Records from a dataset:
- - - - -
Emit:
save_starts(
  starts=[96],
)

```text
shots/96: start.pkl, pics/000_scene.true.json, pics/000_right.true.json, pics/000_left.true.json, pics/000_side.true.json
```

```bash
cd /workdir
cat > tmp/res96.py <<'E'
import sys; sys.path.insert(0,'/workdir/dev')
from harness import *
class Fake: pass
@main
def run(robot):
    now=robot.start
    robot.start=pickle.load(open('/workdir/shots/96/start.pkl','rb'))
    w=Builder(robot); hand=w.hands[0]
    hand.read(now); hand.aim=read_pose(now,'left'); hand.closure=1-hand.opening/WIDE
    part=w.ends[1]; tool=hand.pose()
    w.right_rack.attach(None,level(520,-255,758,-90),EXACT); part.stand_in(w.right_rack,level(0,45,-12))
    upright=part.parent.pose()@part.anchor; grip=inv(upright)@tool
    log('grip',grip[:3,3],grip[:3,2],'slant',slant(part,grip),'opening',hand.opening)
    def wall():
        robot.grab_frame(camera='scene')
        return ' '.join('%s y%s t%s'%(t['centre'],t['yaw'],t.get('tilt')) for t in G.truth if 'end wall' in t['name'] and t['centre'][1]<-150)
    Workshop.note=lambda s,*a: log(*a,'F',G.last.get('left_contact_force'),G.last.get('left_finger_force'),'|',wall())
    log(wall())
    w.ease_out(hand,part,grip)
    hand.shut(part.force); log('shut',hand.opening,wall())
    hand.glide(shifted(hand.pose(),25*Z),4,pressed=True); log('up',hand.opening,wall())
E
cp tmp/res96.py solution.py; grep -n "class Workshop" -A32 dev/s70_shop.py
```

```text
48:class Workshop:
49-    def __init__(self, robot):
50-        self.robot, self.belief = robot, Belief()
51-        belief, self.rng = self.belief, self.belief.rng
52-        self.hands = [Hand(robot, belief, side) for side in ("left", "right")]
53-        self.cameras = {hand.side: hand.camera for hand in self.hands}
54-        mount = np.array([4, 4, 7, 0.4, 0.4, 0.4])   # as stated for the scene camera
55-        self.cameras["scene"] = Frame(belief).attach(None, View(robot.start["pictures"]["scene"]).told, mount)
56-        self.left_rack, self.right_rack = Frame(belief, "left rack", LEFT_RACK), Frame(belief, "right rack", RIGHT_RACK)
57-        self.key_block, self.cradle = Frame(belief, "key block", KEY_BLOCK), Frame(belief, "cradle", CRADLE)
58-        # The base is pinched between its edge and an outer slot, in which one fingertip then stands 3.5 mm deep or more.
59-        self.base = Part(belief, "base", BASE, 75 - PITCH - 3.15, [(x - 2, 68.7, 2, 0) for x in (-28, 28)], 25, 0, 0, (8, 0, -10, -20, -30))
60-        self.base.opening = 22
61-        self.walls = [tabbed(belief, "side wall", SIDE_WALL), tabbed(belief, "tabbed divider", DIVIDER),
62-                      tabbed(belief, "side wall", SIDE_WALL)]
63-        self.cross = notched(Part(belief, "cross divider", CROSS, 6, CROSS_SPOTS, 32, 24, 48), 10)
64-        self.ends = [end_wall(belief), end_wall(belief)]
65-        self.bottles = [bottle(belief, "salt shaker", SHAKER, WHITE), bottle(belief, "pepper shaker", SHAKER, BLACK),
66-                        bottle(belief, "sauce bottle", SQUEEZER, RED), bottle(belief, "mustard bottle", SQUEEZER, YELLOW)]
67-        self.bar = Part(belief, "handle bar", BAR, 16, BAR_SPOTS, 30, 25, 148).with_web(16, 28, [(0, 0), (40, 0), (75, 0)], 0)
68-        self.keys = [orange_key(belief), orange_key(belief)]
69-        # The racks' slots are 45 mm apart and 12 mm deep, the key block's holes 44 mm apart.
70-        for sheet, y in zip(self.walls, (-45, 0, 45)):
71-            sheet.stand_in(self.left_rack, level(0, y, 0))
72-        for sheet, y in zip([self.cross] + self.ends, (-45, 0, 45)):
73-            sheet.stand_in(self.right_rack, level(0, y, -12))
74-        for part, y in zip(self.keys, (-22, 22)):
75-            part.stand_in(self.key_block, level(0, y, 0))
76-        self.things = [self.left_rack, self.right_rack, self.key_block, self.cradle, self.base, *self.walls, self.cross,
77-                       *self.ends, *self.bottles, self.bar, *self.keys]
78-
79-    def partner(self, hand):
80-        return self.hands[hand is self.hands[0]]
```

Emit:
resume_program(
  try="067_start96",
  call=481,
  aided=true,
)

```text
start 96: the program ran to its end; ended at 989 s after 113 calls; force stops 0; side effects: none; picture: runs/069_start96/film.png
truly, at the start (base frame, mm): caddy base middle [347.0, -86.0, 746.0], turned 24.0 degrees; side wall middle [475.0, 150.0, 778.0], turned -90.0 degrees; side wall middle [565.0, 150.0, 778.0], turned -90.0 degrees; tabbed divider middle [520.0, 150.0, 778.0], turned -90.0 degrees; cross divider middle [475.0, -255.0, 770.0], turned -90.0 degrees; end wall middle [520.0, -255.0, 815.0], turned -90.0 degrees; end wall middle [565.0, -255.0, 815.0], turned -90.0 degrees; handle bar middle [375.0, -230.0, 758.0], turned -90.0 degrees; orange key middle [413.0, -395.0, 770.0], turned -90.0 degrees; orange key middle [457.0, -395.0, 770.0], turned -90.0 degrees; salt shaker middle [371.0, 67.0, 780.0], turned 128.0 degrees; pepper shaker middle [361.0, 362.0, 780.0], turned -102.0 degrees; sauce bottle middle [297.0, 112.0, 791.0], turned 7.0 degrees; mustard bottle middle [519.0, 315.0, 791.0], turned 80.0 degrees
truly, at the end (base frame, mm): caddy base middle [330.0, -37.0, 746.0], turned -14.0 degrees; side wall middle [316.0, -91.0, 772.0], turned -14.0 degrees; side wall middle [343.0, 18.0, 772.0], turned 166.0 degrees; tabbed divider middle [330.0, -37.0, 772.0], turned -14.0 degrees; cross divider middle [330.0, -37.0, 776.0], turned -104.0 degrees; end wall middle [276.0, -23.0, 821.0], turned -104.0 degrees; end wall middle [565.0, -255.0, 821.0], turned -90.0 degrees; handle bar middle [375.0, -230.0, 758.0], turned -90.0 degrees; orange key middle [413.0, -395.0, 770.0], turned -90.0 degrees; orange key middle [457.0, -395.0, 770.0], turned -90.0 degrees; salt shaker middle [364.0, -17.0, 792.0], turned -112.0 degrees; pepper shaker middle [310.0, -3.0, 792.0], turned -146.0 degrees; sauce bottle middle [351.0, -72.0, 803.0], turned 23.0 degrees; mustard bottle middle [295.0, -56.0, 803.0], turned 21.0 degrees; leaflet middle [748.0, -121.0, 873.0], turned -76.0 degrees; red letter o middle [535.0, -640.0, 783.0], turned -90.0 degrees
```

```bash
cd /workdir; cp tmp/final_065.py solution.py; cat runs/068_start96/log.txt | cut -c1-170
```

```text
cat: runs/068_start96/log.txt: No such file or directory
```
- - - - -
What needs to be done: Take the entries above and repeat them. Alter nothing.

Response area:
Emit:
save_starts(
  starts=[96],
)

```text
shots/96: start.pkl, pics/000_scene.true.json, pics/000_right.true.json, pics/000_left.true.json, pics/000_side.true.json
```

```bash
cd /workdir
cat > tmp/res96.py <<'E'
import sys; sys.path.insert(0,'/workdir/dev')
from harness import *
class Fake: pass
@main
def run(robot):
    now=robot.start
    robot.start=pickle.load(open('/workdir/shots/96/start.pkl','rb'))
    w=Builder(robot); hand=w.hands[0]
    hand.read(now); hand.aim=read_pose(now,'left'); hand.closure=1-hand.opening/WIDE
    part=w.ends[1]; tool=hand.pose()
    w.right_rack.attach(None,level(520,-255,758,-90),EXACT); part.stand_in(w.right_rack,level(0,45,-12))
    upright=part.parent.pose()@part.anchor; grip=inv(upright)@tool
    log('grip',grip[:3,3],grip[:3,2],'slant',slant(part,grip),'opening',hand.opening)
    def wall():
        robot.grab_frame(camera='scene')
        return ' '.join('%s y%s t%s'%(t['centre'],t['yaw'],t.get('tilt')) for t in G.truth if 'end wall' in t['name'] and t['centre'][1]<-150)
    Workshop.note=lambda s,*a: log(*a,'F',G.last.get('left_contact_force'),G.last.get('left_finger_force'),'|',wall())
    log(wall())
    w.ease_out(hand,part,grip)
    hand.shut(part.force); log('shut',hand.opening,wall())
    hand.glide(shifted(hand.pose(),25*Z),4,pressed=True); log('up',hand.opening,wall())
E
cp tmp/res96.py solution.py; grep -n "class Workshop" -A32 dev/s70_shop.py
```

```text
48:class Workshop:
49-    def __init__(self, robot):
50-        self.robot, self.belief = robot, Belief()
51-        belief, self.rng = self.belief, self.belief.rng
52-        self.hands = [Hand(robot, belief, side) for side in ("left", "right")]
53-        self.cameras = {hand.side: hand.camera for hand in self.hands}
54-        mount = np.array([4, 4, 7, 0.4, 0.4, 0.4])   # as stated for the scene camera
55-        self.cameras["scene"] = Frame(belief).attach(None, View(robot.start["pictures"]["scene"]).told, mount)
56-        self.left_rack, self.right_rack = Frame(belief, "left rack", LEFT_RACK), Frame(belief, "right rack", RIGHT_RACK)
57-        self.key_block, self.cradle = Frame(belief, "key block", KEY_BLOCK), Frame(belief, "cradle", CRADLE)
58-        # The base is pinched between its edge and an outer slot, in which one fingertip then stands 3.5 mm deep or more.
59-        self.base = Part(belief, "base", BASE, 75 - PITCH - 3.15, [(x - 2, 68.7, 2, 0) for x in (-28, 28)], 25, 0, 0, (8, 0, -10, -20, -30))
60-        self.base.opening = 22
61-        self.walls = [tabbed(belief, "side wall", SIDE_WALL), tabbed(belief, "tabbed divider", DIVIDER),
62-                      tabbed(belief, "side wall", SIDE_WALL)]
63-        self.cross = notched(Part(belief, "cross divider", CROSS, 6, CROSS_SPOTS, 32, 24, 48), 10)
64-        self.ends = [end_wall(belief), end_wall(belief)]
65-        self.bottles = [bottle(belief, "salt shaker", SHAKER, WHITE), bottle(belief, "pepper shaker", SHAKER, BLACK),
66-                        bottle(belief, "sauce bottle", SQUEEZER, RED), bottle(belief, "mustard bottle", SQUEEZER, YELLOW)]
67-        self.bar = Part(belief, "handle bar", BAR, 16, BAR_SPOTS, 30, 25, 148).with_web(16, 28, [(0, 0), (40, 0), (75, 0)], 0)
68-        self.keys = [orange_key(belief), orange_key(belief)]
69-        # The racks' slots are 45 mm apart and 12 mm deep, the key block's holes 44 mm apart.
70-        for sheet, y in zip(self.walls, (-45, 0, 45)):
71-            sheet.stand_in(self.left_rack, level(0, y, 0))
72-        for sheet, y in zip([self.cross] + self.ends, (-45, 0, 45)):
73-            sheet.stand_in(self.right_rack, level(0, y, -12))
74-        for part, y in zip(self.keys, (-22, 22)):
75-            part.stand_in(self.key_block, level(0, y, 0))
76-        self.things = [self.left_rack, self.right_rack, self.key_block, self.cradle, self.base, *self.walls, self.cross,
77-                       *self.ends, *self.bottles, self.bar, *self.keys]
78-
79-    def partner(self, hand):
80-        return self.hands[hand is self.hands[0]]
```

Emit:
resume_program(
  try="067_start96",
  call=481,
  aided=true,
)

```text
start 96: the program ran to its end; ended at 989 s after 113 calls; force stops 0; side effects: none; picture: runs/069_start96/film.png
truly, at the start (base frame, mm): caddy base middle [347.0, -86.0, 746.0], turned 24.0 degrees; side wall middle [475.0, 150.0, 778.0], turned -90.0 degrees; side wall middle [565.0, 150.0, 778.0], turned -90.0 degrees; tabbed divider middle [520.0, 150.0, 778.0], turned -90.0 degrees; cross divider middle [475.0, -255.0, 770.0], turned -90.0 degrees; end wall middle [520.0, -255.0, 815.0], turned -90.0 degrees; end wall middle [565.0, -255.0, 815.0], turned -90.0 degrees; handle bar middle [375.0, -230.0, 758.0], turned -90.0 degrees; orange key middle [413.0, -395.0, 770.0], turned -90.0 degrees; orange key middle [457.0, -395.0, 770.0], turned -90.0 degrees; salt shaker middle [371.0, 67.0, 780.0], turned 128.0 degrees; pepper shaker middle [361.0, 362.0, 780.0], turned -102.0 degrees; sauce bottle middle [297.0, 112.0, 791.0], turned 7.0 degrees; mustard bottle middle [519.0, 315.0, 791.0], turned 80.0 degrees
truly, at the end (base frame, mm): caddy base middle [330.0, -37.0, 746.0], turned -14.0 degrees; side wall middle [316.0, -91.0, 772.0], turned -14.0 degrees; side wall middle [343.0, 18.0, 772.0], turned 166.0 degrees; tabbed divider middle [330.0, -37.0, 772.0], turned -14.0 degrees; cross divider middle [330.0, -37.0, 776.0], turned -104.0 degrees; end wall middle [276.0, -23.0, 821.0], turned -104.0 degrees; end wall middle [565.0, -255.0, 821.0], turned -90.0 degrees; handle bar middle [375.0, -230.0, 758.0], turned -90.0 degrees; orange key middle [413.0, -395.0, 770.0], turned -90.0 degrees; orange key middle [457.0, -395.0, 770.0], turned -90.0 degrees; salt shaker middle [364.0, -17.0, 792.0], turned -112.0 degrees; pepper shaker middle [310.0, -3.0, 792.0], turned -146.0 degrees; sauce bottle middle [351.0, -72.0, 803.0], turned 23.0 degrees; mustard bottle middle [295.0, -56.0, 803.0], turned 21.0 degrees; leaflet middle [748.0, -121.0, 873.0], turned -76.0 degrees; red letter o middle [535.0, -640.0, 783.0], turned -90.0 degrees
```

```bash
cd /workdir; cp tmp/final_065.py solution.py; cat runs/068_start96/log.txt | cut -c1-170
```

```text
cat: runs/068_start96/log.txt: No such file or directory
```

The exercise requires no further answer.